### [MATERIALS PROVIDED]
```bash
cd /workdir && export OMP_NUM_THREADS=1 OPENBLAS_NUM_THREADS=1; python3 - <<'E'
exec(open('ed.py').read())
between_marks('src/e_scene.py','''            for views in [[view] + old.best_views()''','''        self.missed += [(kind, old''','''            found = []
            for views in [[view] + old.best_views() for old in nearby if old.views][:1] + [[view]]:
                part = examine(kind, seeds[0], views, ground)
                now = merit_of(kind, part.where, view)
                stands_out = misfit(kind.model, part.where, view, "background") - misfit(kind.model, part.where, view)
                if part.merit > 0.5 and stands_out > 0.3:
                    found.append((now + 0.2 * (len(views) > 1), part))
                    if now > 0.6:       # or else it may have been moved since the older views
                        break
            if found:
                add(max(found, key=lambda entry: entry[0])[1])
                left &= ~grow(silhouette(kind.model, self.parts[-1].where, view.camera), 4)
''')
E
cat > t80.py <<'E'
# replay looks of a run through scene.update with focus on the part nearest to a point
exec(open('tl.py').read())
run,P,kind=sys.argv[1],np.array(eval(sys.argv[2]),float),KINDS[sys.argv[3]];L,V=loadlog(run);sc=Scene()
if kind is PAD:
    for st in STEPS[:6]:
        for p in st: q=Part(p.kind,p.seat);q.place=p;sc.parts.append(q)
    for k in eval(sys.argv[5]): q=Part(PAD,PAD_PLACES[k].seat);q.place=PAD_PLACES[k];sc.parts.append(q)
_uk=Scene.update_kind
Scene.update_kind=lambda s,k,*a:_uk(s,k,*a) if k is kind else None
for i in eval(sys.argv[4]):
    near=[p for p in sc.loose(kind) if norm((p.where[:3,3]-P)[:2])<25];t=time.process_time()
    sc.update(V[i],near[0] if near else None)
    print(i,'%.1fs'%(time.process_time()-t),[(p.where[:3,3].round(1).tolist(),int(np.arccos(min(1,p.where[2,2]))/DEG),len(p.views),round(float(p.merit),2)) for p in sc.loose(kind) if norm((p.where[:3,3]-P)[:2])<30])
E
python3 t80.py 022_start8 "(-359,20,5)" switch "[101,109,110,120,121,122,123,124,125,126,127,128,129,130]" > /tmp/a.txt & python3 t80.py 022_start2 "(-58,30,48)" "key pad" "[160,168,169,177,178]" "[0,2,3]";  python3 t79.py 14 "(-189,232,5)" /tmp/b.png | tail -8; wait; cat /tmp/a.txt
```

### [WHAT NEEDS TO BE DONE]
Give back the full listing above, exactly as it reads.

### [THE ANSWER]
```bash
cd /workdir && export OMP_NUM_THREADS=1 OPENBLAS_NUM_THREADS=1; python3 - <<'E'
exec(open('ed.py').read())
between_marks('src/e_scene.py','''            for views in [[view] + old.best_views()''','''        self.missed += [(kind, old''','''            found = []
            for views in [[view] + old.best_views() for old in nearby if old.views][:1] + [[view]]:
                part = examine(kind, seeds[0], views, ground)
                now = merit_of(kind, part.where, view)
                stands_out = misfit(kind.model, part.where, view, "background") - misfit(kind.model, part.where, view)
                if part.merit > 0.5 and stands_out > 0.3:
                    found.append((now + 0.2 * (len(views) > 1), part))
                    if now > 0.6:       # or else it may have been moved since the older views
                        break
            if found:
                add(max(found, key=lambda entry: entry[0])[1])
                left &= ~grow(silhouette(kind.model, self.parts[-1].where, view.camera), 4)
''')
E
cat > t80.py <<'E'
# replay looks of a run through scene.update with focus on the part nearest to a point
exec(open('tl.py').read())
run,P,kind=sys.argv[1],np.array(eval(sys.argv[2]),float),KINDS[sys.argv[3]];L,V=loadlog(run);sc=Scene()
if kind is PAD:
    for st in STEPS[:6]:
        for p in st: q=Part(p.kind,p.seat);q.place=p;sc.parts.append(q)
    for k in eval(sys.argv[5]): q=Part(PAD,PAD_PLACES[k].seat);q.place=PAD_PLACES[k];sc.parts.append(q)
_uk=Scene.update_kind
Scene.update_kind=lambda s,k,*a:_uk(s,k,*a) if k is kind else None
for i in eval(sys.argv[4]):
    near=[p for p in sc.loose(kind) if norm((p.where[:3,3]-P)[:2])<25];t=time.process_time()
    sc.update(V[i],near[0] if near else None)
    print(i,'%.1fs'%(time.process_time()-t),[(p.where[:3,3].round(1).tolist(),int(np.arccos(min(1,p.where[2,2]))/DEG),len(p.views),round(float(p.merit),2)) for p in sc.loose(kind) if norm((p.where[:3,3]-P)[:2])<30])
E
python3 t80.py 022_start8 "(-359,20,5)" switch "[101,109,110,120,121,122,123,124,125,126,127,128,129,130]" > /tmp/a.txt & python3 t80.py 022_start2 "(-58,30,48)" "key pad" "[160,168,169,177,178]" "[0,2,3]";  python3 t79.py 14 "(-189,232,5)" /tmp/b.png | tail -8; wait; cat /tmp/a.txt
```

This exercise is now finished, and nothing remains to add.